Neo-Avant-Gardes: Post-War Literary Experiments Across Borders | Leonardo/ISASTwith Arizona State University

Neo-Avant-Gardes: Post-War Literary Experiments Across Borders

Neo-Avant-Gardes: Post-War Literary Experiments Across Borders
Bart Vervaeck, Editor

Edinburgh University Press, Edinburgh, Scotland, 2021
424 pp. Trade, eBook, and PDF, $165.00
ISBN: 978-1-4744 8609 5; ISBN: 978-1-4744 8611-8; ISBN: 978-1-4744-8612-5.

Reviewed by: 
Robert Maddox-Harle
June 2022

This is a very well written and researched book. Considering the theoretical complexity of certain sections of the book, each chapter without exception is highly readable, interesting, and enlightening. There are two parts: Part 1, Concepts, Genres and Techniques this has 10 chapters each written by scholars with in-depth knowledge of post-war neo-avant-garde history, focusing on conceptual issues, matters of genre, and technique. Part Two, Movements and Authors has 11 chapters looking a little more at individual authors and the movements they belonged to, as an example Chapter 12, The Neo-Avant-Garde in Latin America: The Case of Mario Bellatin.

A book of this size, already 424 pages, cannot be expected to be totally comprehensive, as the introduction notes: “...this book is not to be read as a representative, let alone exhaustive, form of historiography, but rather as an intervention, aimed at prompting a new paradigm in literary historiography” (p.3).

Recognising the confrontational nature of the historical avant-garde, Dada, Surrealism, and so on, the neo-avant-garde is seen by a number of authors as a sort of ‘watered down version’ of the historical phenomenon. Because as the confrontational and ‘new’ gains acceptance and becomes institutionalised it loses its critical powers, as an example Duchamp’s (in)famous Urinal. “Silverberg claims that the neo-avant-garde’s challenge goes beyond the level of institutional critique to the more general level of ideology critique” (p. 11).

The nature of the avant-garde, neo or historical, is to question the accepted status quo of literature and art, produce works which ‘shock’ the public and critics, challenge the validity of authorship, and reject the commodification of their creations. These concerns are discussed in detail throughout the book. As an example of this, in my opinion, clear-headed critique, Jan Baetens in his chapter In Praise of Hybrid Purity: Nomadism and Pierre Joris states, “On the one hand, it is definitely non-nomadic to try to exert too tight a control on the way text will be read. On the other hand, however, only the initial understanding of the text will allow the reader to continue beyond where the author and text cease” (p. 117). This to me is a very important point to understand!

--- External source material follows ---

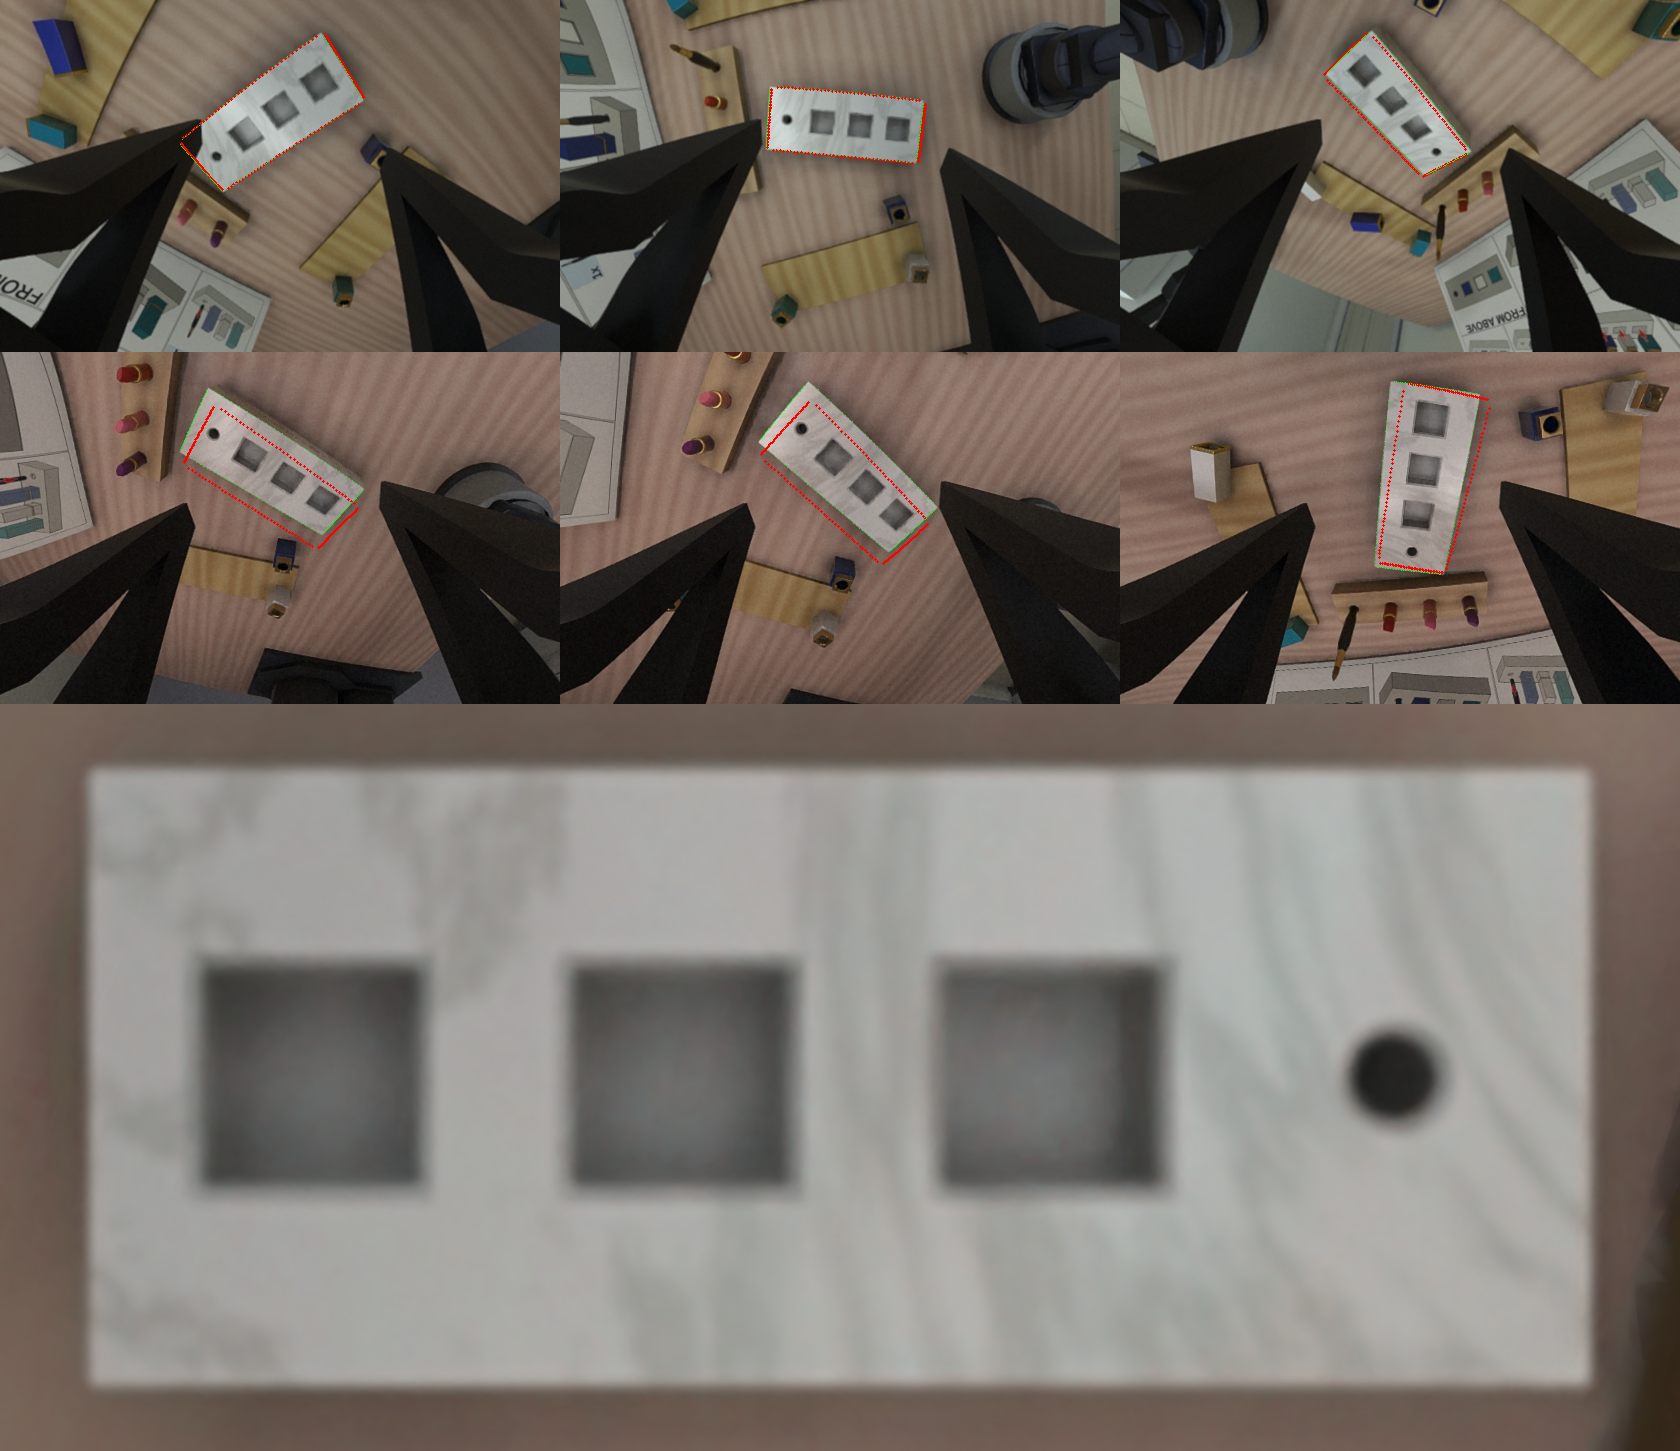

The book seems to provide a balanced approach to the discussion of just what was the historical avant-garde, what validity, if any, did the neo-avant-garde have, especially throughout the “long-sixties”, and the difference between new experimental art and literature and a true neo-avant-garde?

This latter point is brilliantly analysed by Gaëlle Thëval in Chapter 7 Sound Poetry in France: A Neo-Avant-Garde? “The sound poet thus associates the avant-garde not only with the idea of a group, which he [sic] places in opposition to freedom, but also with the ‘ideology of progress’ and the presumption of originality (Foster 1996; 5), with the ideology of the tabula rasa and of leaving behind” (p. 151).

Then taking a different approach to this analysis we note, “Hence, for both critiques [sic] and artists, the point is no longer to reflect on the ‘successes’ or ‘failures’ of the avant-gardes, nor to construe the ‘novel’ as the only viable currency for poetic practice. Although those practices seem to reinstate the avant-garde notion that each new generation is a new ‘rupture’, the issue is to neither idealise the past (or to regain the prestige) nor to re-enact the postures of the avant-gardes, but to be in the hic and nunc” (p. 309).

I have a couple of minor criticisms of this book. Firstly, with the lack of examples of the literature being discussed; some chapters go on and on without one example of the actual poetry or prose being presented. Perhaps these could have been included in an Appendix, one exception to this is Chapter 13. Secondly, as a brief history of the neo-avant-garde, the book is highly successful, but the relevance of the neo-avant-garde to the first decades of the 21st century is highly questionable. That is, there appears to be no boundaries, no institutionalisation of art now, what is new and a ‘shock’ is now highly transient –“here today gone tomorrow”.

It seems that in the long sixties the “anything goes” concept was not valid, artists and writers challenged the status quo for sure but with a definite purpose, but now anything does go, critics and the public are well over shock values for shock value sake. The present state of much contemporary art and literature, not of a traditional nature, is caught up in the hopelessness of postmodern nihilism.

This is an interesting, challenging, and stimulating book.